Istilah sinkronik dan diakronik secara sederhana dapat dipahami sebagai suatu
analisis terhadap kosakata yang titik tekannya terhadap waktu atau sejarah kosakata
tersebut. istilah ini, menjelaskan tentang perkembangan suatu kosakata yang dipahami
oleh masyarakat tertentu pada masa tertentu. Sebab, suatu kosakata tidak hanya
sekedar susunan kata-kata namun juga membawa serta pandangan dunia, kultur dan
prasangka-prasangka masyarakat yang memakainya, Al-Qur’an sebagai kitab suci
umat muslim tidak dapat lepas dari unsur ini. Bagaimanapun, al-Qur’an mengandung
banyak kosakata yang tidak lahir dari ruang hampa. Kosakata dalam al-Qur’an
mengandung kesejarahan kosakata kaitannya dengan bahasa masyarakat pada masa
itu. Dalam pengertiannya, sinkronik adalah aspek kata yang tidak mengalami
perubahan baik dari segi konsep atau kata. kata yang tergolong singkronik ialah kata
yang sistem kata tersebut bersifat statis.

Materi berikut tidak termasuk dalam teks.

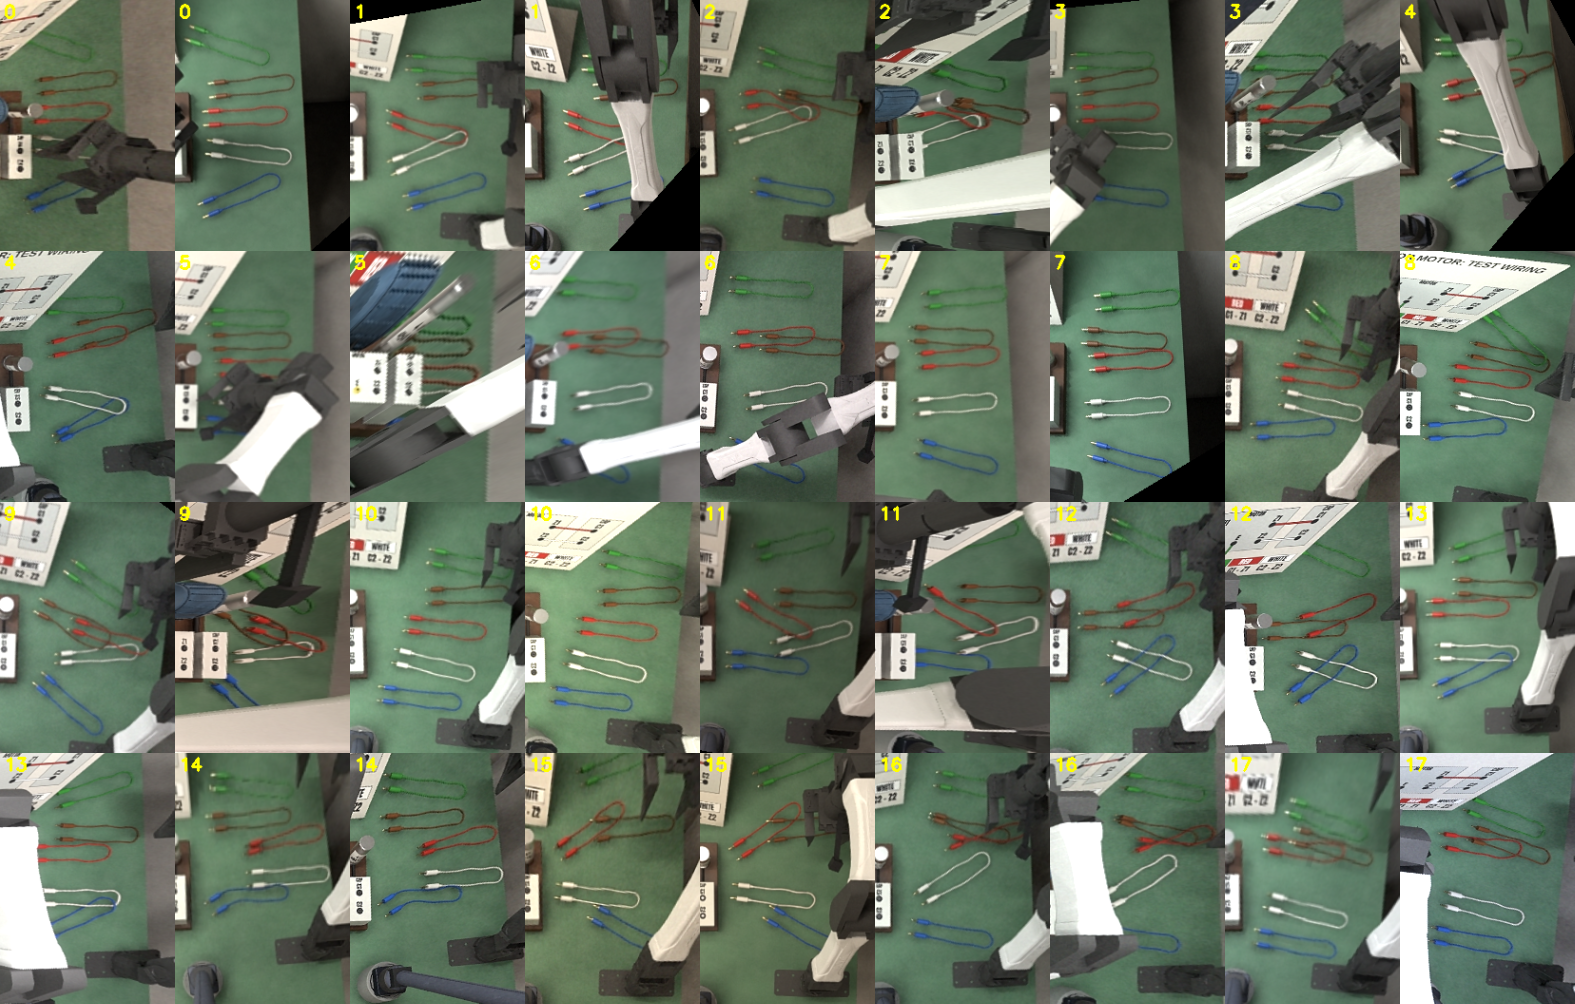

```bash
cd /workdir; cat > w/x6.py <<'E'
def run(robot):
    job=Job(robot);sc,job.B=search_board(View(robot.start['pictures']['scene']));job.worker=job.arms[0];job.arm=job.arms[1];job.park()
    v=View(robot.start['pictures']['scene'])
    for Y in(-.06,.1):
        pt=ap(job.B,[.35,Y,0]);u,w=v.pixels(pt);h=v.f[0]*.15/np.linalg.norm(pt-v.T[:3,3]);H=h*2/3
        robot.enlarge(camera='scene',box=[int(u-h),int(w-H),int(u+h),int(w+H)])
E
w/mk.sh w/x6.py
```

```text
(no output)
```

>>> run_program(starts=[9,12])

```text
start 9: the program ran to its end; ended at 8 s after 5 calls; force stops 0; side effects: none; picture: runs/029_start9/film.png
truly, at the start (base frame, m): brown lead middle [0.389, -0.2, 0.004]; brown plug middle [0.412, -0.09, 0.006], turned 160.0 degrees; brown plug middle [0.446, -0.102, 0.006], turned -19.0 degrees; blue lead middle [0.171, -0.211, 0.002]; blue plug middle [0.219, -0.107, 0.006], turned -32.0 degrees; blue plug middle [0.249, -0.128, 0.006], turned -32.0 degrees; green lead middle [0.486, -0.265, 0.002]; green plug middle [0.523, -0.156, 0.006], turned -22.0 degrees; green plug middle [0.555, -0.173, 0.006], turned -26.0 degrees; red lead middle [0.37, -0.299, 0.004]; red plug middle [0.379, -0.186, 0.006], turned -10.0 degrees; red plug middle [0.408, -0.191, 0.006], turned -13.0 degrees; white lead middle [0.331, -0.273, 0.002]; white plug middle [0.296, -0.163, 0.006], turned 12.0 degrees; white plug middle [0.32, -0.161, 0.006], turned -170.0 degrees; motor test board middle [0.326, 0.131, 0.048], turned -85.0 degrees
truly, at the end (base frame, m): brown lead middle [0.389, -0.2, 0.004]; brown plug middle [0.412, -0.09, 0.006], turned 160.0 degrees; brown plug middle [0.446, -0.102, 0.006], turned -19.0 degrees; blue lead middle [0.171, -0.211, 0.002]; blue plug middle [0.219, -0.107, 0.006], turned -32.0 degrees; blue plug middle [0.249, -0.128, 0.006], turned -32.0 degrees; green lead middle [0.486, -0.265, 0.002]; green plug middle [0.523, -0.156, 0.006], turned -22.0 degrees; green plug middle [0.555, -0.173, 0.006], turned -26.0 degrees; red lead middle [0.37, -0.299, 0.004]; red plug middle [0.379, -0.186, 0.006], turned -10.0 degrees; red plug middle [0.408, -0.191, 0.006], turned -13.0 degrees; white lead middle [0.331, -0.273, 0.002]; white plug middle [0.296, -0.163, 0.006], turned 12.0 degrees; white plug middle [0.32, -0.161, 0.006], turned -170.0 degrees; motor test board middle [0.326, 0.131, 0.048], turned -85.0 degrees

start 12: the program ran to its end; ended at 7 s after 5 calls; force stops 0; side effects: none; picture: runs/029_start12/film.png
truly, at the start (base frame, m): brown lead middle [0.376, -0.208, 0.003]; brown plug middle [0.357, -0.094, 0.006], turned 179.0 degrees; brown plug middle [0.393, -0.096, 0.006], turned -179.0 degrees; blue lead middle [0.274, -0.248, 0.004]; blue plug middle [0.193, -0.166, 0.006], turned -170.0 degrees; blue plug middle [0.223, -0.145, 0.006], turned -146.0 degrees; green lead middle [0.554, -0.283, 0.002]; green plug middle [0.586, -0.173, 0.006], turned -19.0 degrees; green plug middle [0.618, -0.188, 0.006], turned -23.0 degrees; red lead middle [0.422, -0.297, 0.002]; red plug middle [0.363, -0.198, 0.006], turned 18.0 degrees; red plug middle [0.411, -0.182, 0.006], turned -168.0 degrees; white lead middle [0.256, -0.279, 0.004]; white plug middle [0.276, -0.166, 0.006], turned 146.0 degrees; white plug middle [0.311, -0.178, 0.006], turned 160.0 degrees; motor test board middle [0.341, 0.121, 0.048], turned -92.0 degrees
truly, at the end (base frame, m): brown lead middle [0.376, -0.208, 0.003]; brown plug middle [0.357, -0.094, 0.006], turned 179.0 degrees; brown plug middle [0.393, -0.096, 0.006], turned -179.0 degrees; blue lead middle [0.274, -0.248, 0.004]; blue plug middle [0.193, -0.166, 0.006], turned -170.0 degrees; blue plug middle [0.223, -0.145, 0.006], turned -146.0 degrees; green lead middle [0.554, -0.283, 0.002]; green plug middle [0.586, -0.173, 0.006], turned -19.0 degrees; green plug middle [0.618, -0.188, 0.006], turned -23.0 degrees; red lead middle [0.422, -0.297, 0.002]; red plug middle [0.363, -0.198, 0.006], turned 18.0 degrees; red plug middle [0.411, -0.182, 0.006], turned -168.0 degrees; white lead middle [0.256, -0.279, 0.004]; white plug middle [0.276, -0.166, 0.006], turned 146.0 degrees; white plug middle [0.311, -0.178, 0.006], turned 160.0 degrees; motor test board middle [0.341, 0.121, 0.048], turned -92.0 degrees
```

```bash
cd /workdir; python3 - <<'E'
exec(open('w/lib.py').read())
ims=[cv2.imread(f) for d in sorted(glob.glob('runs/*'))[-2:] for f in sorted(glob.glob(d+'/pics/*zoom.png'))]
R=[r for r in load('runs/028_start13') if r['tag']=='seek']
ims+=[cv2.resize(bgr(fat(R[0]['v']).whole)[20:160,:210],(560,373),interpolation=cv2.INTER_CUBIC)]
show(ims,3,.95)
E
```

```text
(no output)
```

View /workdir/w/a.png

Sedangkan diakronik adalah aspek kata yang mengalami perubahan dari


konsep atau kata tersebut. dengan demikian kosakata yang tergolong diakronik adalah
kosakata yang tumbuh dan berusaha bebas dengan cara sendiri yang khas. Toshihiko
Izutsu menyederhanakan analisis semantik historis kosakata ini dalam tiga periode
waktu, yaitu: pra Qur’anik, Qur’anik dan pasca Qur’anik.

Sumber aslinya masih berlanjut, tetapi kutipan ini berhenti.